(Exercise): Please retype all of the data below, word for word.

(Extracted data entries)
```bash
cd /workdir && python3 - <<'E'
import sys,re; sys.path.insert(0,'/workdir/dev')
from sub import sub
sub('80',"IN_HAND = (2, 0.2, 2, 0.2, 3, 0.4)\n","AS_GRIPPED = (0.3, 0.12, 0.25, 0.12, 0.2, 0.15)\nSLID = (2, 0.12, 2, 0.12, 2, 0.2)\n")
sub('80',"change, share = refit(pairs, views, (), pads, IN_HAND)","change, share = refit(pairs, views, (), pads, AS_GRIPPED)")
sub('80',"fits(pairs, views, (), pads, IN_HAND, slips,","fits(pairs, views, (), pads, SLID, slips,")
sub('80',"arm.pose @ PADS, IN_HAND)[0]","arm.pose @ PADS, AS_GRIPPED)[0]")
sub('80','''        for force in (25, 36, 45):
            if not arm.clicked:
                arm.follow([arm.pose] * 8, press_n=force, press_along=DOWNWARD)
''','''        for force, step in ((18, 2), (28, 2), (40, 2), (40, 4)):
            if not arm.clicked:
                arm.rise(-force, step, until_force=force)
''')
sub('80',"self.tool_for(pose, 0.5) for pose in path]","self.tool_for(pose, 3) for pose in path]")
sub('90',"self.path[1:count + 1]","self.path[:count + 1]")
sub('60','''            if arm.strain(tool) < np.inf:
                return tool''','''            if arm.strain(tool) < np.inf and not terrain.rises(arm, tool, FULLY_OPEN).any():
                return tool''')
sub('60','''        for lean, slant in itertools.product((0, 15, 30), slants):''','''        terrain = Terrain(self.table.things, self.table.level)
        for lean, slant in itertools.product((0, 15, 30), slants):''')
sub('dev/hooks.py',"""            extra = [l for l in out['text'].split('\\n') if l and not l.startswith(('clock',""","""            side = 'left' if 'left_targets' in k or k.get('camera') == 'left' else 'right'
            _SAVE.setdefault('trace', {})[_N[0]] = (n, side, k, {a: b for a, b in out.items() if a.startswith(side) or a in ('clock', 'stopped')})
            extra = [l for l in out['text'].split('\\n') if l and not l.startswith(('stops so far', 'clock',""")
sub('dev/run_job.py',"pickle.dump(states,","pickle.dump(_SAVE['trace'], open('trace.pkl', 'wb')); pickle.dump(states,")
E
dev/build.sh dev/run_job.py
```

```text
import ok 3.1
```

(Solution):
```bash
cd /workdir && python3 - <<'E'
import sys,re; sys.path.insert(0,'/workdir/dev')
from sub import sub
sub('80',"IN_HAND = (2, 0.2, 2, 0.2, 3, 0.4)\n","AS_GRIPPED = (0.3, 0.12, 0.25, 0.12, 0.2, 0.15)\nSLID = (2, 0.12, 2, 0.12, 2, 0.2)\n")
sub('80',"change, share = refit(pairs, views, (), pads, IN_HAND)","change, share = refit(pairs, views, (), pads, AS_GRIPPED)")
sub('80',"fits(pairs, views, (), pads, IN_HAND, slips,","fits(pairs, views, (), pads, SLID, slips,")
sub('80',"arm.pose @ PADS, IN_HAND)[0]","arm.pose @ PADS, AS_GRIPPED)[0]")
sub('80','''        for force in (25, 36, 45):
            if not arm.clicked:
                arm.follow([arm.pose] * 8, press_n=force, press_along=DOWNWARD)
''','''        for force, step in ((18, 2), (28, 2), (40, 2), (40, 4)):
            if not arm.clicked:
                arm.rise(-force, step, until_force=force)
''')
sub('80',"self.tool_for(pose, 0.5) for pose in path]","self.tool_for(pose, 3) for pose in path]")
sub('90',"self.path[1:count + 1]","self.path[:count + 1]")
sub('60','''            if arm.strain(tool) < np.inf:
                return tool''','''            if arm.strain(tool) < np.inf and not terrain.rises(arm, tool, FULLY_OPEN).any():
                return tool''')
sub('60','''        for lean, slant in itertools.product((0, 15, 30), slants):''','''        terrain = Terrain(self.table.things, self.table.level)
        for lean, slant in itertools.product((0, 15, 30), slants):''')
sub('dev/hooks.py',"""            extra = [l for l in out['text'].split('\\n') if l and not l.startswith(('clock',""","""            side = 'left' if 'left_targets' in k or k.get('camera') == 'left' else 'right'
            _SAVE.setdefault('trace', {})[_N[0]] = (n, side, k, {a: b for a, b in out.items() if a.startswith(side) or a in ('clock', 'stopped')})
            extra = [l for l in out['text'].split('\\n') if l and not l.startswith(('stops so far', 'clock',""")
sub('dev/run_job.py',"pickle.dump(states,","pickle.dump(_SAVE['trace'], open('trace.pkl', 'wb')); pickle.dump(states,")
E
dev/build.sh dev/run_job.py
```

```text
import ok 3.1
```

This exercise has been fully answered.